But emerging evidence on the role of bacteria in human physiology brings the wonder and promise — and the hazards of misunderstanding them — up close and personal.
Because in a very real sense, bacteria are us.
In 2007, the National Institutes of Health began an ambitious program called the Human Microbiome Project, which aims to take a census of all the microorganisms that normally live in and on the human body. Most of these live in the digestive tract, but researchers have also discovered unique populations adapted to the inside of the elbow and the back of the knee. Even the left and right hands have their own distinct biota, and the microbiomes of men and women differ. The import of this distribution of microorganisms is unclear, but its existence reinforces the notion that humans should start thinking of themselves as ecosystems, rather than discrete individuals.
Furthermore, we may be less singularly sentient and animal than thought.

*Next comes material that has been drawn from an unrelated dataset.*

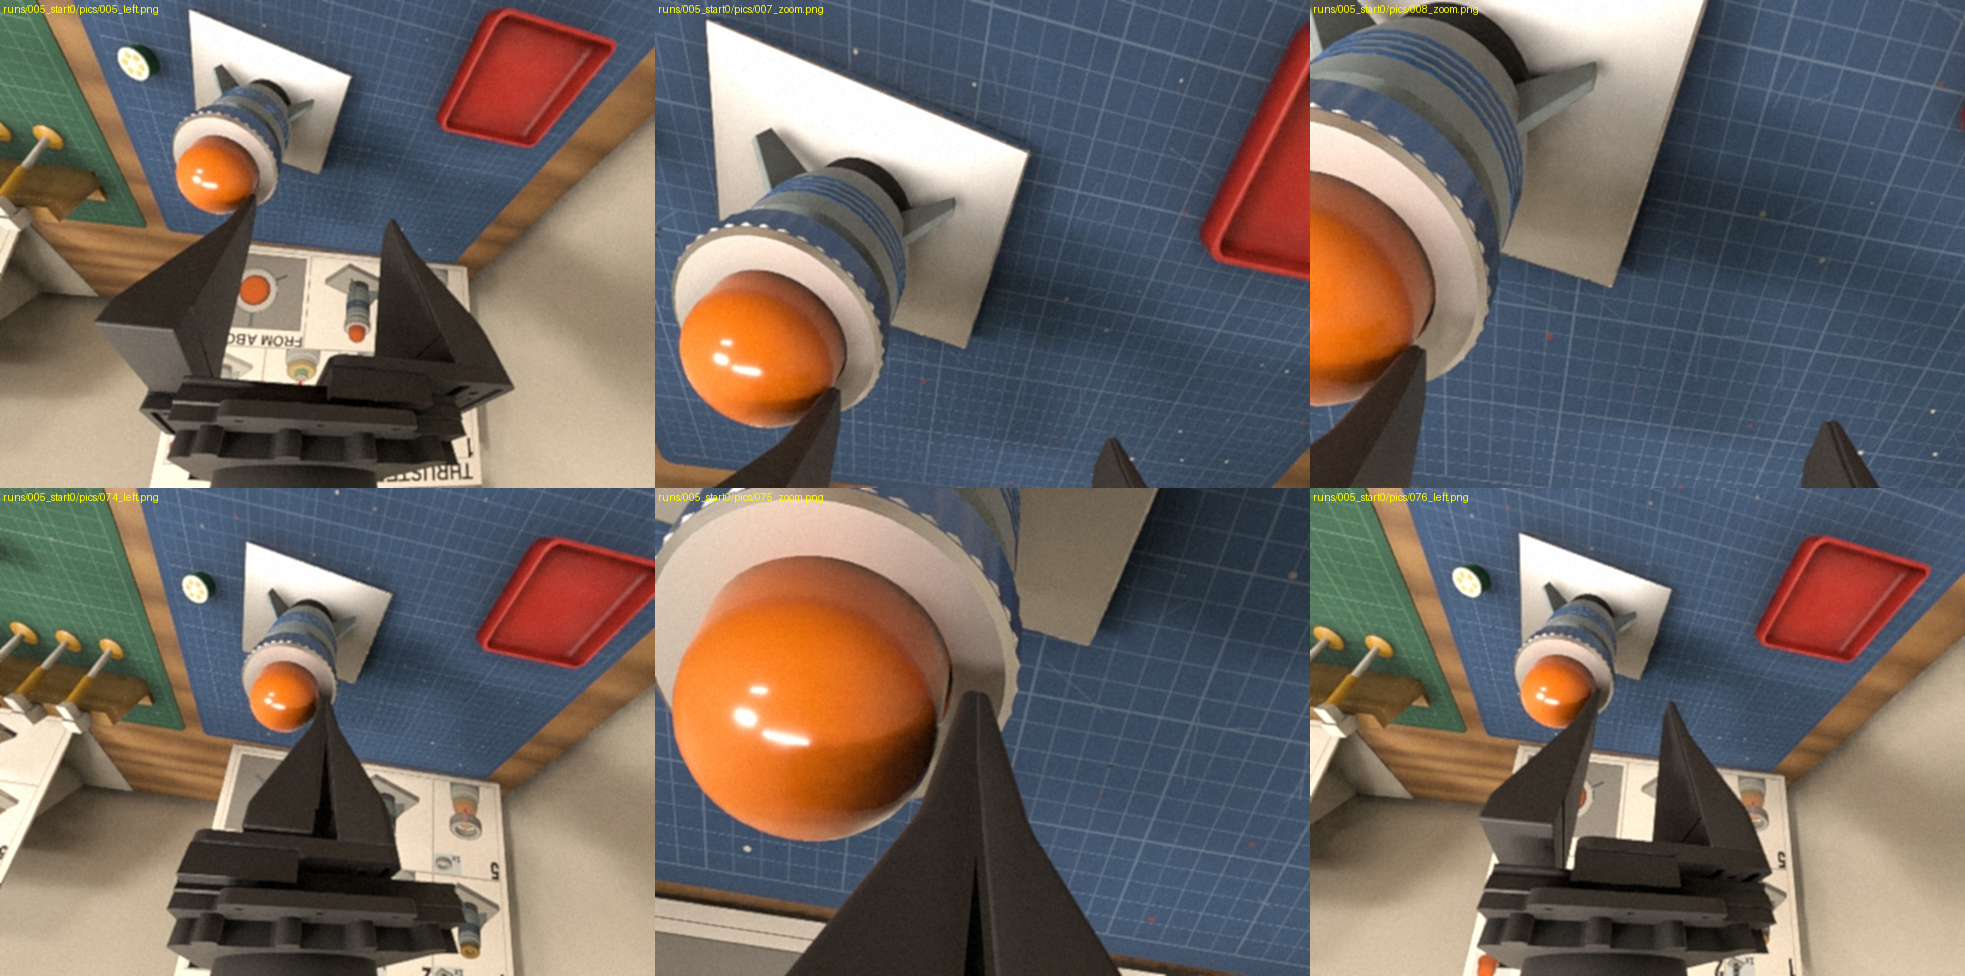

As research has shown bacteria:
“Bacteria can distinguish “self” from “other,” and between their relatives and strangers; they can sense how big a space they’re in; they can move as a unit; they can produce a wide variety of signaling compounds, including at least one human neurotransmitter; they can also engage in numerous mutually beneficial relationships with their host’s cells. Even more impressive, some bacteria, such as Myxococcus xanthus, practice predation in packs, swarming as a group over prey microbes such as E. coli and dissolving their cell walls.”